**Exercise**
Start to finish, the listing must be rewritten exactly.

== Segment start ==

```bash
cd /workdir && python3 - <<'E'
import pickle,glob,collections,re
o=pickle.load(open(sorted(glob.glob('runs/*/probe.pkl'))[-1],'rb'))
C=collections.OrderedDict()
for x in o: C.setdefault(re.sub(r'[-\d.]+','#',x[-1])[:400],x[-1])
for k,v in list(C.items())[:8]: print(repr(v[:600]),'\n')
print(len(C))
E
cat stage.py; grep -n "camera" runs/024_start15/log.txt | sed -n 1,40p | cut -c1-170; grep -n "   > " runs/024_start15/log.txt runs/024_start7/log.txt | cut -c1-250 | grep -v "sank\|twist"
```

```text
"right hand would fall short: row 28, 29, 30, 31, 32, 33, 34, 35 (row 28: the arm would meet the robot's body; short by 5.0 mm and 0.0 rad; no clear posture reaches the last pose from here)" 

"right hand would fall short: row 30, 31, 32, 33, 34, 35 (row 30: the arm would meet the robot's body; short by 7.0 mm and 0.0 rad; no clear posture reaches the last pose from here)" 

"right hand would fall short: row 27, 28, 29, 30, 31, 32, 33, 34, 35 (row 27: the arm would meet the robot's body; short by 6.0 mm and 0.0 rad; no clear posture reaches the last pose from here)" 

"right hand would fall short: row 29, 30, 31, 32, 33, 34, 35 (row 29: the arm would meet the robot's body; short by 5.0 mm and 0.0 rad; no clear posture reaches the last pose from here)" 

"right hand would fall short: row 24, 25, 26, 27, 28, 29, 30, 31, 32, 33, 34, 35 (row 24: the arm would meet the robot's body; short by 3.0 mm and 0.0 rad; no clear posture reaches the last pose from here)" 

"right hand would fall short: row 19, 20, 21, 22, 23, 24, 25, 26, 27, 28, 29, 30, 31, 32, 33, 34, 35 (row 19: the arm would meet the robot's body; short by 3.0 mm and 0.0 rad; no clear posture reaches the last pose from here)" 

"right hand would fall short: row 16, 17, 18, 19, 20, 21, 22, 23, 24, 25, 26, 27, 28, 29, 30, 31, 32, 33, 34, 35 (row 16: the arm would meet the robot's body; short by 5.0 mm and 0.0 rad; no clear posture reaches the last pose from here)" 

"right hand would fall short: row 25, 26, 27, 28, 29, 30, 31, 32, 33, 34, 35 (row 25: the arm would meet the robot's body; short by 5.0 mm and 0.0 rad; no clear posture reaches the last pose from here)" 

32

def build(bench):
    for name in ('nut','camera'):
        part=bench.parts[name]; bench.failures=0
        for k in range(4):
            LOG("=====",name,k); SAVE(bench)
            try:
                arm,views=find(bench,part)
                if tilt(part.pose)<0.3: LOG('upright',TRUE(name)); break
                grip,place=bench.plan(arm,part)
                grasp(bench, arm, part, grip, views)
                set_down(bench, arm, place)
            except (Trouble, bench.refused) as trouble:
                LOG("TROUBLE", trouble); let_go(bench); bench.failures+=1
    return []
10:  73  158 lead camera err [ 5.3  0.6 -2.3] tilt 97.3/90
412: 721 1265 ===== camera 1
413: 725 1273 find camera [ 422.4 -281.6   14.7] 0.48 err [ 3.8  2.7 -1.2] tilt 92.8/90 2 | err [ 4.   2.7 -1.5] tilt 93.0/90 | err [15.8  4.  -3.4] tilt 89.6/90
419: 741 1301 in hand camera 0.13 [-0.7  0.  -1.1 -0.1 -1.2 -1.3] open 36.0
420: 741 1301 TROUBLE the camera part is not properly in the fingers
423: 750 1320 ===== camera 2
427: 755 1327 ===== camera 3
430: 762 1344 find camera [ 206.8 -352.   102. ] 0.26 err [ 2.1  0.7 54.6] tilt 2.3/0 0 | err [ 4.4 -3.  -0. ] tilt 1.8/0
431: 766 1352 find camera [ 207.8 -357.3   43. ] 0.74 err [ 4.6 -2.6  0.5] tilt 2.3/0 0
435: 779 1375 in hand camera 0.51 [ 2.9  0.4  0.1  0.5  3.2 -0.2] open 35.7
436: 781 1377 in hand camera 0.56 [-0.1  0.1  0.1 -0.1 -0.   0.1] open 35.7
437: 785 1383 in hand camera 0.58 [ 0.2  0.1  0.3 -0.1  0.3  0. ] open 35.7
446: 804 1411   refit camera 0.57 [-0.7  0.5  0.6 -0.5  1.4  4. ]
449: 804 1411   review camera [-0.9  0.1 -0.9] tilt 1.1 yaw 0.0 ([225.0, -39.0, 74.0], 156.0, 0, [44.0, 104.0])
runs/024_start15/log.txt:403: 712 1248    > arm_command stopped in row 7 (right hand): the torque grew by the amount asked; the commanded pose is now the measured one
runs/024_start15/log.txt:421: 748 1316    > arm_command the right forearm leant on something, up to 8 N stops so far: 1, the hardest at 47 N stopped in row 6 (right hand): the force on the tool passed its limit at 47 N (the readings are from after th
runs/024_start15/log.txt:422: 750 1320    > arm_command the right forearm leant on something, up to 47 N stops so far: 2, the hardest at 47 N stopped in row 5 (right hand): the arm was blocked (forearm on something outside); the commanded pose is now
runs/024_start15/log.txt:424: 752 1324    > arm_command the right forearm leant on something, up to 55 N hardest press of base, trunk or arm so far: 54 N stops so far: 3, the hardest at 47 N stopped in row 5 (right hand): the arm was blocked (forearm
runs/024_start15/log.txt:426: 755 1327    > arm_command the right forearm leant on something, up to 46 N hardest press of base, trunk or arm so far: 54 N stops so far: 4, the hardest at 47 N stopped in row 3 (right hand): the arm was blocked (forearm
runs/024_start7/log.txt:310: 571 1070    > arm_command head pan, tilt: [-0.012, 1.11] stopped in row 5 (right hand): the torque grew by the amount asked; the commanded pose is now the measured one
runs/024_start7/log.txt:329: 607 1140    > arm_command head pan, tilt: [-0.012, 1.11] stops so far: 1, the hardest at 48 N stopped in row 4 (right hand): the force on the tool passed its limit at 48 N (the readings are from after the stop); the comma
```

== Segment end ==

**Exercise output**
```bash
cd /workdir && python3 - <<'E'
import pickle,glob,collections,re
o=pickle.load(open(sorted(glob.glob('runs/*/probe.pkl'))[-1],'rb'))
C=collections.OrderedDict()
for x in o: C.setdefault(re.sub(r'[-\d.]+','#',x[-1])[:400],x[-1])
for k,v in list(C.items())[:8]: print(repr(v[:600]),'\n')
print(len(C))
E
cat stage.py; grep -n "camera" runs/024_start15/log.txt | sed -n 1,40p | cut -c1-170; grep -n "   > " runs/024_start15/log.txt runs/024_start7/log.txt | cut -c1-250 | grep -v "sank\|twist"
```

```text
"right hand would fall short: row 28, 29, 30, 31, 32, 33, 34, 35 (row 28: the arm would meet the robot's body; short by 5.0 mm and 0.0 rad; no clear posture reaches the last pose from here)" 

"right hand would fall short: row 30, 31, 32, 33, 34, 35 (row 30: the arm would meet the robot's body; short by 7.0 mm and 0.0 rad; no clear posture reaches the last pose from here)" 

"right hand would fall short: row 27, 28, 29, 30, 31, 32, 33, 34, 35 (row 27: the arm would meet the robot's body; short by 6.0 mm and 0.0 rad; no clear posture reaches the last pose from here)" 

"right hand would fall short: row 29, 30, 31, 32, 33, 34, 35 (row 29: the arm would meet the robot's body; short by 5.0 mm and 0.0 rad; no clear posture reaches the last pose from here)" 

"right hand would fall short: row 24, 25, 26, 27, 28, 29, 30, 31, 32, 33, 34, 35 (row 24: the arm would meet the robot's body; short by 3.0 mm and 0.0 rad; no clear posture reaches the last pose from here)" 

"right hand would fall short: row 19, 20, 21, 22, 23, 24, 25, 26, 27, 28, 29, 30, 31, 32, 33, 34, 35 (row 19: the arm would meet the robot's body; short by 3.0 mm and 0.0 rad; no clear posture reaches the last pose from here)" 

"right hand would fall short: row 16, 17, 18, 19, 20, 21, 22, 23, 24, 25, 26, 27, 28, 29, 30, 31, 32, 33, 34, 35 (row 16: the arm would meet the robot's body; short by 5.0 mm and 0.0 rad; no clear posture reaches the last pose from here)" 

"right hand would fall short: row 25, 26, 27, 28, 29, 30, 31, 32, 33, 34, 35 (row 25: the arm would meet the robot's body; short by 5.0 mm and 0.0 rad; no clear posture reaches the last pose from here)" 

32

def build(bench):
    for name in ('nut','camera'):
        part=bench.parts[name]; bench.failures=0
        for k in range(4):
            LOG("=====",name,k); SAVE(bench)
            try:
                arm,views=find(bench,part)
                if tilt(part.pose)<0.3: LOG('upright',TRUE(name)); break
                grip,place=bench.plan(arm,part)
                grasp(bench, arm, part, grip, views)
                set_down(bench, arm, place)
            except (Trouble, bench.refused) as trouble:
                LOG("TROUBLE", trouble); let_go(bench); bench.failures+=1
    return []
10:  73  158 lead camera err [ 5.3  0.6 -2.3] tilt 97.3/90
412: 721 1265 ===== camera 1
413: 725 1273 find camera [ 422.4 -281.6   14.7] 0.48 err [ 3.8  2.7 -1.2] tilt 92.8/90 2 | err [ 4.   2.7 -1.5] tilt 93.0/90 | err [15.8  4.  -3.4] tilt 89.6/90
419: 741 1301 in hand camera 0.13 [-0.7  0.  -1.1 -0.1 -1.2 -1.3] open 36.0
420: 741 1301 TROUBLE the camera part is not properly in the fingers
423: 750 1320 ===== camera 2
427: 755 1327 ===== camera 3
430: 762 1344 find camera [ 206.8 -352.   102. ] 0.26 err [ 2.1  0.7 54.6] tilt 2.3/0 0 | err [ 4.4 -3.  -0. ] tilt 1.8/0
431: 766 1352 find camera [ 207.8 -357.3   43. ] 0.74 err [ 4.6 -2.6  0.5] tilt 2.3/0 0
435: 779 1375 in hand camera 0.51 [ 2.9  0.4  0.1  0.5  3.2 -0.2] open 35.7
436: 781 1377 in hand camera 0.56 [-0.1  0.1  0.1 -0.1 -0.   0.1] open 35.7
437: 785 1383 in hand camera 0.58 [ 0.2  0.1  0.3 -0.1  0.3  0. ] open 35.7
446: 804 1411   refit camera 0.57 [-0.7  0.5  0.6 -0.5  1.4  4. ]
449: 804 1411   review camera [-0.9  0.1 -0.9] tilt 1.1 yaw 0.0 ([225.0, -39.0, 74.0], 156.0, 0, [44.0, 104.0])
runs/024_start15/log.txt:403: 712 1248    > arm_command stopped in row 7 (right hand): the torque grew by the amount asked; the commanded pose is now the measured one
runs/024_start15/log.txt:421: 748 1316    > arm_command the right forearm leant on something, up to 8 N stops so far: 1, the hardest at 47 N stopped in row 6 (right hand): the force on the tool passed its limit at 47 N (the readings are from after th
runs/024_start15/log.txt:422: 750 1320    > arm_command the right forearm leant on something, up to 47 N stops so far: 2, the hardest at 47 N stopped in row 5 (right hand): the arm was blocked (forearm on something outside); the commanded pose is now
runs/024_start15/log.txt:424: 752 1324    > arm_command the right forearm leant on something, up to 55 N hardest press of base, trunk or arm so far: 54 N stops so far: 3, the hardest at 47 N stopped in row 5 (right hand): the arm was blocked (forearm
runs/024_start15/log.txt:426: 755 1327    > arm_command the right forearm leant on something, up to 46 N hardest press of base, trunk or arm so far: 54 N stops so far: 4, the hardest at 47 N stopped in row 3 (right hand): the arm was blocked (forearm
runs/024_start7/log.txt:310: 571 1070    > arm_command head pan, tilt: [-0.012, 1.11] stopped in row 5 (right hand): the torque grew by the amount asked; the commanded pose is now the measured one
runs/024_start7/log.txt:329: 607 1140    > arm_command head pan, tilt: [-0.012, 1.11] stops so far: 1, the hardest at 48 N stopped in row 4 (right hand): the force on the tool passed its limit at 48 N (the readings are from after the stop); the comma
```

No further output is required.